From outside, through the slightly open front window, hushed voices drifted in.
“Did you hear? Disha’s son brought her home last night.”
“So sudden, no? No invitation, no rituals… straight from the hospital.”
“I heard she’s that woman’s daughter.”
A brief silence—then a soft, disapproving click of tongues.
Rakhi’s fingers curled around the edge of her dupatta.
It’s okay, she told herself. I won’t complain. I won’t react. I won’t give them another reason.
She turned away from the voices and walked into the kitchen instead, instinctively drawn to routine—something familiar, something grounding.
Tea leaves.
Milk.
A kettle.
Her hands trembled only once as she lit the stove.
Sunny Draws the Line
Rakhi stood in the kitchen long before anyone else woke up.
It wasn’t obligation that had brought her there—it was instinct.
Something she could do, when everything else felt uncertain.
She moved quietly, preparing something simple. Nothing elaborate. Just food made with care—the kind that didn’t demand approval.
When she finished, she arranged the dishes carefully on a tray, her hands steady despite the tightness in her chest.
Sunny appeared at the doorway.
“You should’ve woken me,” he said softly.
She shook her head. “You barely slept.”
He watched her for a moment—how carefully she moved, how deliberately she kept her eyes lowered, as if trying not to take up too much space.
“This is…?” he asked.
“Pehli rasoi,” she replied quietly. “I thought—if it’s okay.”
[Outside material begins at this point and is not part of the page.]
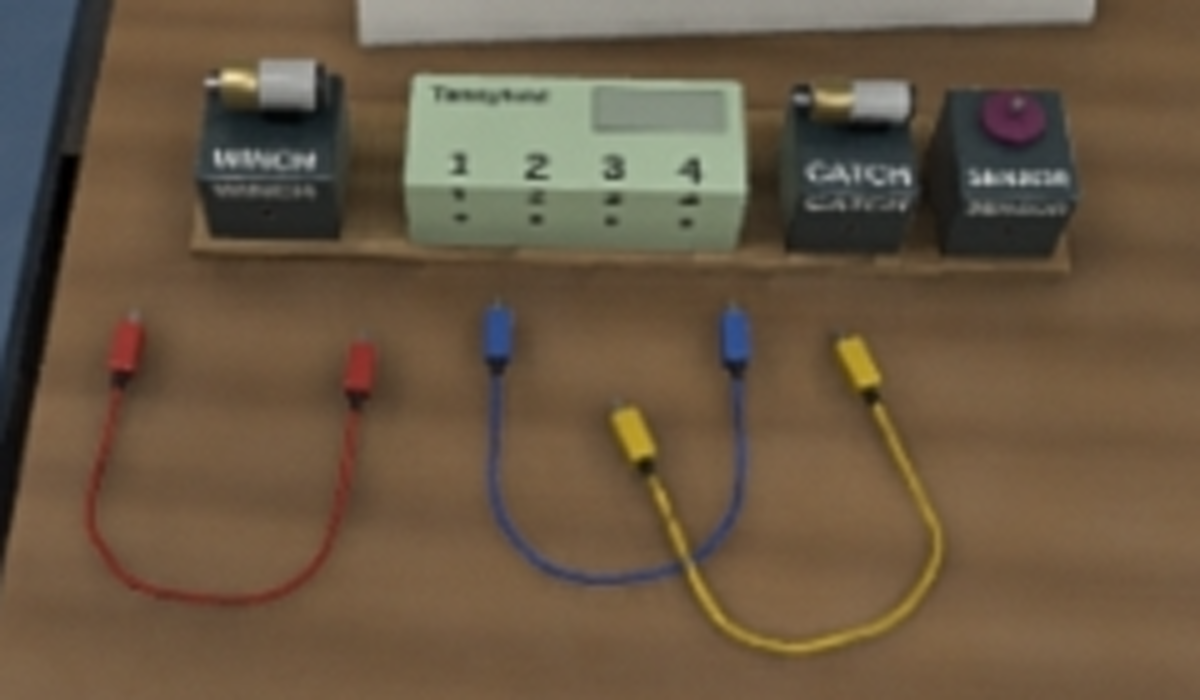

Sunny didn’t answer immediately.
Together, they walked into the living area.
Disha was seated near the window. Aryan and Shahana stood nearby, mid-conversation. The room stilled the moment Rakhi stepped in.
She placed the tray down carefully. “Ma… Aryan… Shahana… I made something.”
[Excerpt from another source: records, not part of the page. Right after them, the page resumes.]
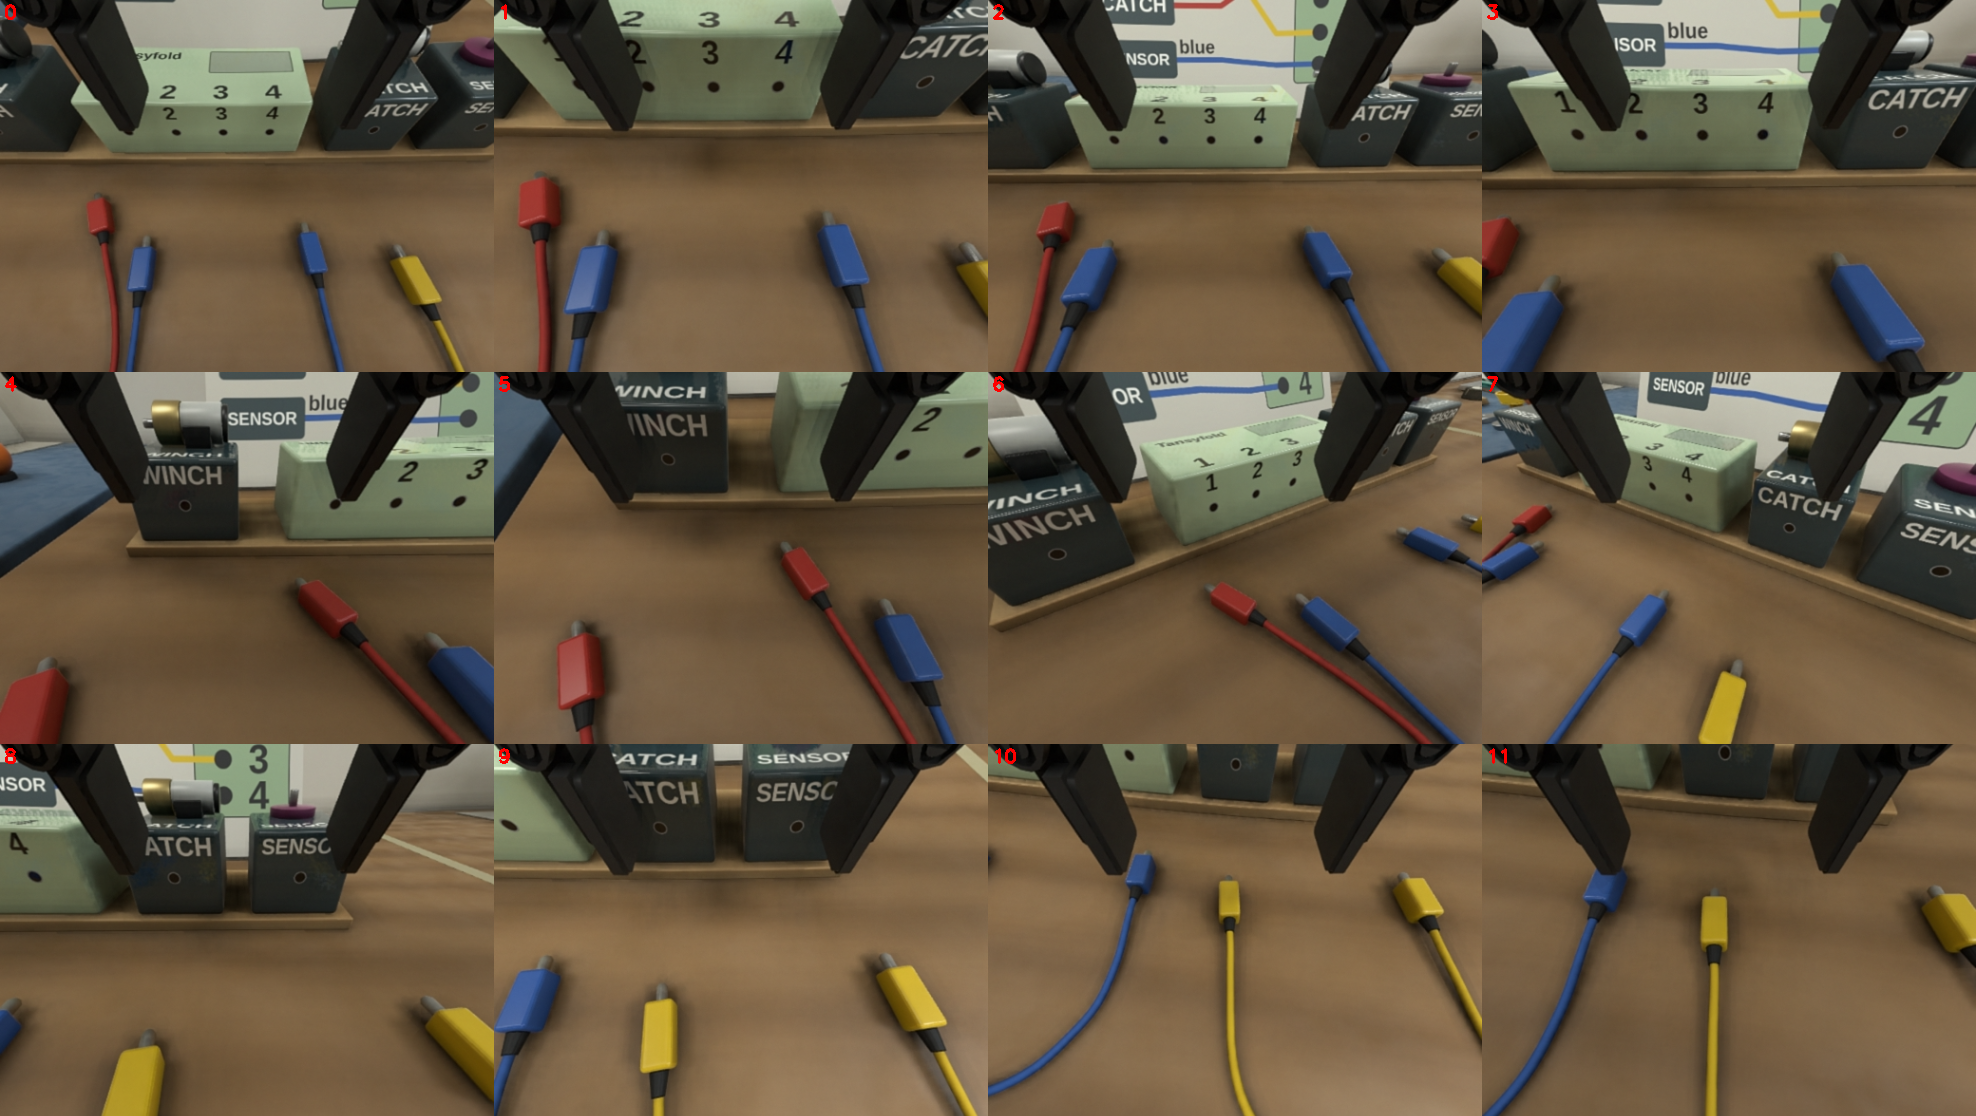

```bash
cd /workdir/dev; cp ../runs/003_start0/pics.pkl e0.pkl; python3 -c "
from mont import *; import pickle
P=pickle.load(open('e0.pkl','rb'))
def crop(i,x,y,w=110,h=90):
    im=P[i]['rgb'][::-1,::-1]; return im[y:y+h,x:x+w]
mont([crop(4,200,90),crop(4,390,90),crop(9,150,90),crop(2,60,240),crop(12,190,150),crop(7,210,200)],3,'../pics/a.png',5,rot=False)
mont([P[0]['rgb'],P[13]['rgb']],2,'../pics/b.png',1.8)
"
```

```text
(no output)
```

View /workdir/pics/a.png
Disha didn’t touch the plate.
“She’s already playing daughter-in-law?” Disha said coldly. “Trying to claim a place?”
Rakhi froze.
Sunny stepped forward at once.
“No, Ma,” he said calmly. “She’s not claiming anything.”
Disha looked at him sharply. “Then what is this?”
“It’s food,” Sunny replied evenly. “And an effort.”
Disha scoffed. “Effort doesn’t erase chaos.”
Sunny met her gaze without raising his voice. “No. Silence brought chaos. Lies did. Fear did. Not her.”
Aryan shifted uncomfortably. Shahana glanced at Rakhi, then at Sunny.
Disha’s jaw tightened. “You’re choosing her over your own blood.”
Sunny didn’t hesitate. “I’m choosing what’s right.”
The words were quiet—but they landed heavily.
Shahana, gently, picked up a spoon. “It smells nice,” she said, offering Rakhi a small smile.
Aryan followed suit, taking a bite without comment.
Rakhi stood still, her hands clasped tightly together—not victorious, not relieved—but seen.
Disha – Behind Closed Doors
Disha sat alone in her room, the door locked.
In front of her lay an old photograph.
Purab.
Abhi.
A much younger Pragya—smiling, unaware of what fate had planned.
And in the corner, barely visible, a tiny child wrapped in a pink blanket.
Kiara.
Disha’s breath hitched.
Her fingers hovered over the photo, then clenched into a fist. She turned it face-down, as if hiding it from herself.
“Why,” she whispered hoarsely, “does this family always pay for Tanu’s sins?”
She stood abruptly and walked to the small prayer shelf. The sindoor box lay open—but she didn’t touch it. Instead, she snapped it shut, the sound sharp in the quiet room.
“I protected my family once,” she said aloud, tears burning her eyes. “I won’t watch it fall apart again.”
But even as she said it, her mind betrayed her.
The girl’s eyes last night.
Not defiant.
Not manipulative.
Just… broken.
Disha pressed her palm against her forehead, her breathing uneven.
If I don’t stop this now, she thought, I’ll lose my son.
The Kumkum Moment – A Silent Echo
Later that morning, after the house had settled into its uneasy routine, Rakhi stood alone in the small wash area outside the bedroom.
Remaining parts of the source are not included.